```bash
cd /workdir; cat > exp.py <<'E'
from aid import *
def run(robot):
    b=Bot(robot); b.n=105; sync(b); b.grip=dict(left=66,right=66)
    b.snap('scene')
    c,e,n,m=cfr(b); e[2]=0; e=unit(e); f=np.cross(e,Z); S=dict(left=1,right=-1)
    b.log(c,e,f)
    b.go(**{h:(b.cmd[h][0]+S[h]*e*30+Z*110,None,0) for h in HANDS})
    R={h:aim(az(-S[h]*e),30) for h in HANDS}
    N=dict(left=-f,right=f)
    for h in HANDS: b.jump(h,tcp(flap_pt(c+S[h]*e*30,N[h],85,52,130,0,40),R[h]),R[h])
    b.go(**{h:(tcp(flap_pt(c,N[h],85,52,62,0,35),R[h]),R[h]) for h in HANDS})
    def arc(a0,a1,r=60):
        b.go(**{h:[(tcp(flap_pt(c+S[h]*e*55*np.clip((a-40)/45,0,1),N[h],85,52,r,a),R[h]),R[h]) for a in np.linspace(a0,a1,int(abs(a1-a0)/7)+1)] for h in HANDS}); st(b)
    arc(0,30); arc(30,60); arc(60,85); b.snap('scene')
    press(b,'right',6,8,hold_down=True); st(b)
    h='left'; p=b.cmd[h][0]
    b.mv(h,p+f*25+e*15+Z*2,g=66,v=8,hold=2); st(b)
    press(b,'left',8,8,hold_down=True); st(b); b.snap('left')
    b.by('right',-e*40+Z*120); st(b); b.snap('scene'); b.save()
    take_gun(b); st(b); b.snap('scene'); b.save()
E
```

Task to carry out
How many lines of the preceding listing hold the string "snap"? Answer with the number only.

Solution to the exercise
5